Driving Growth and Digital transformation after COVID-19

The coronavirus pandemic has led to overnight shifts in consumer behaviours, values and needs, of which many will become permanent. This opened a window of opportunity to accelerate on the digital transformation and tap into the potential of new growth opportunities. This article focuses on the ‘customer’ side of what is required to drive top-line growth and thrive after initial recovery.

Business leaders are being forced to rethink how they do business, and conduct primary research into who their customers are and how they will react. 

As an inevitable response to the pandemic, there have been shifts in concerns, values and needs, prompting changes in customer behaviour almost overnight. Many of these new behaviours, such as working from home, forgoing unnecessary travel and choosing to shop online, will likely become permanent. At the heart of nearly every change observed is the accelerated engagement of customers with digital platforms. To embrace that acceleration, and meet customers where they have landed, digital transformation is necessary.

Any pre-pandemic strategies and programs for digitalisation must be scrutinised, to gauge their applicability in the ‘new normal’. This is a monumental effort that could demand business-wide reorganisation. It certainly demands a well-considered, comprehensive digitalisation strategy – reflecting customers’ evolved needs, values and concerns.

As discussed in Deloitte’s article ‘Digital transformation after COVID-19: Acceleration with control’, the goal is not just to ‘do digital’ but instead ‘be digital’, and to become future proof – able to weather future disruptions. Three interlinked, vital domains require attention: Digital Customer, Digital Core and Digital Work. Each of these contribute to success: Digital Customer largely drives top-line growth, Digital Core improves the operating margin and Digital Work is the indispensable link between the first two domains, provided that the workforce executes effective new strategies. In this article we focus on the Digital Customer realm.

In April 2020 the coronavirus sat firmly at the top of everyone’s concerns, and governments worldwide were working to identify cases quickly and efficiently. A tracing app was developed in Australia at great cost, but was poorly received by the public – users were outraged that their personal data would be stored on a cloud platform. The Australian government’s digitalisation decision clearly overlooked a value held by potential users: data privacy and security. Months later, the global environment still reflects enormous change and uncertainty, and missteps are still a very real possibility. 

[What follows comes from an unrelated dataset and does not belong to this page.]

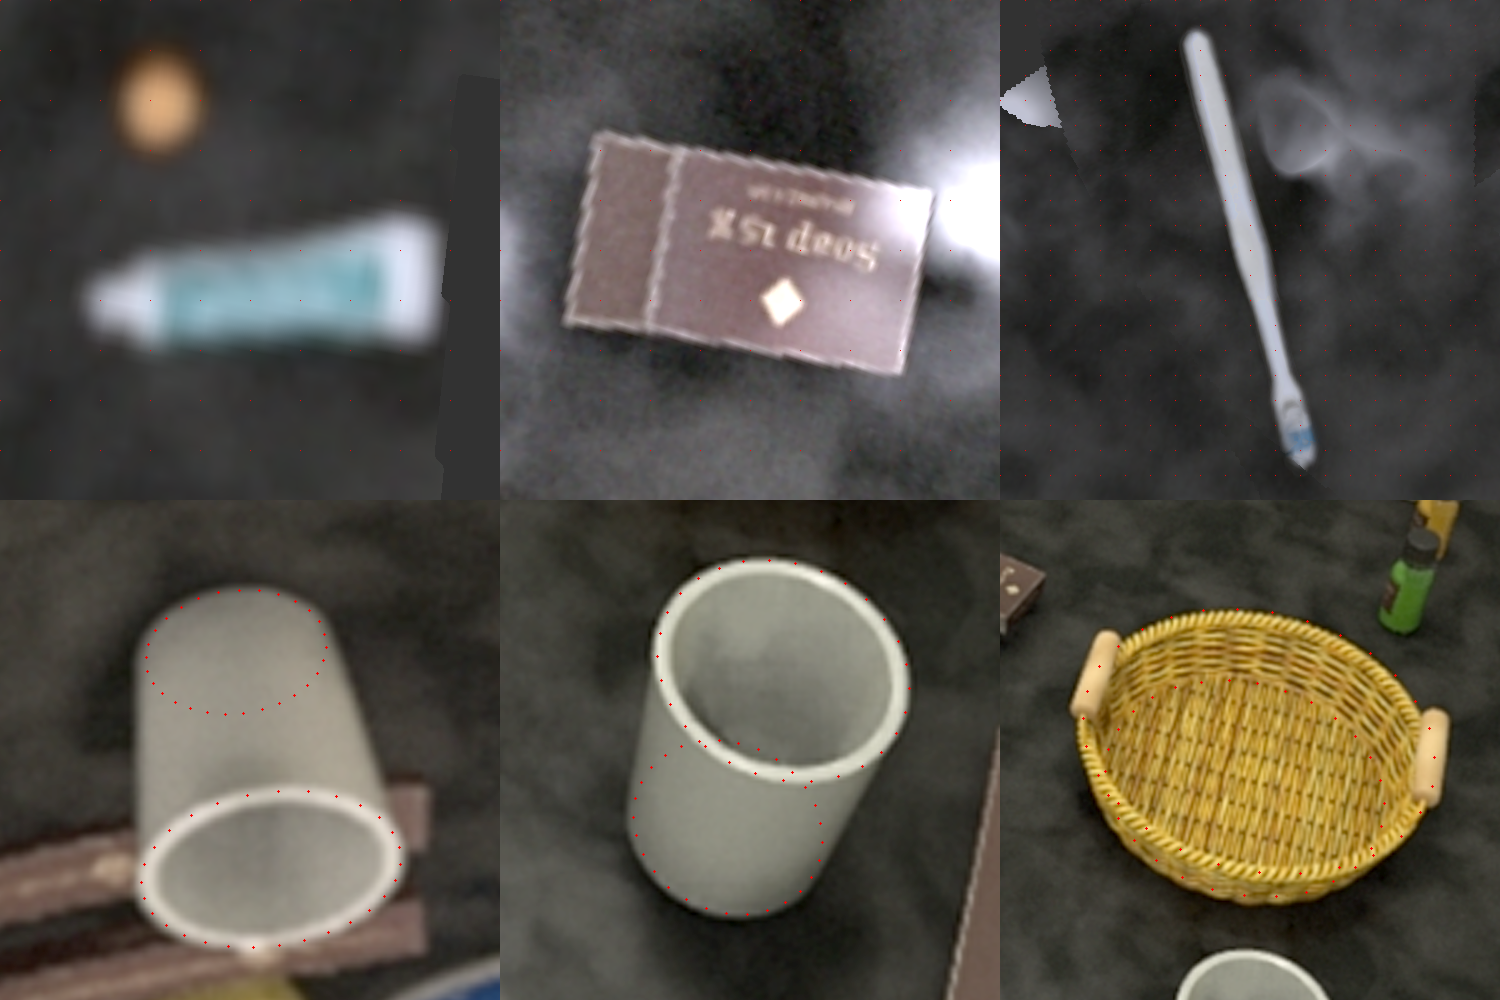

The Digital Customer domain mainly concerns growth. To drive growth that helps your organization progress quickly, it should be driven from a deep alignment with your customers' shifting behaviours. Finding opportunities to move through and beyond the pandemic involves two challenging questions: What do you bring to customers to satisfy their new needs and behaviours? And how do you bring those products/services and solutions to them, and engage with them in new ways to reinforce your brand’s relationship with your customers?

The goal should not be growth for the sake of growth; businesses must be precise in reimagining how they deliver value to customers. Only then can they hope to build trust and thrive beyond the next wave of the pandemic.

Customer behaviours are shifting

The pre-pandemic social contract that securely bound businesses, society and customers has dissolved, and the ‘old normal’ will not be restored. This rare moment of introspection is a chance to recalibrate organisational values, sharpen growth efforts and redesign engagement models to accommodate a major customer evolution.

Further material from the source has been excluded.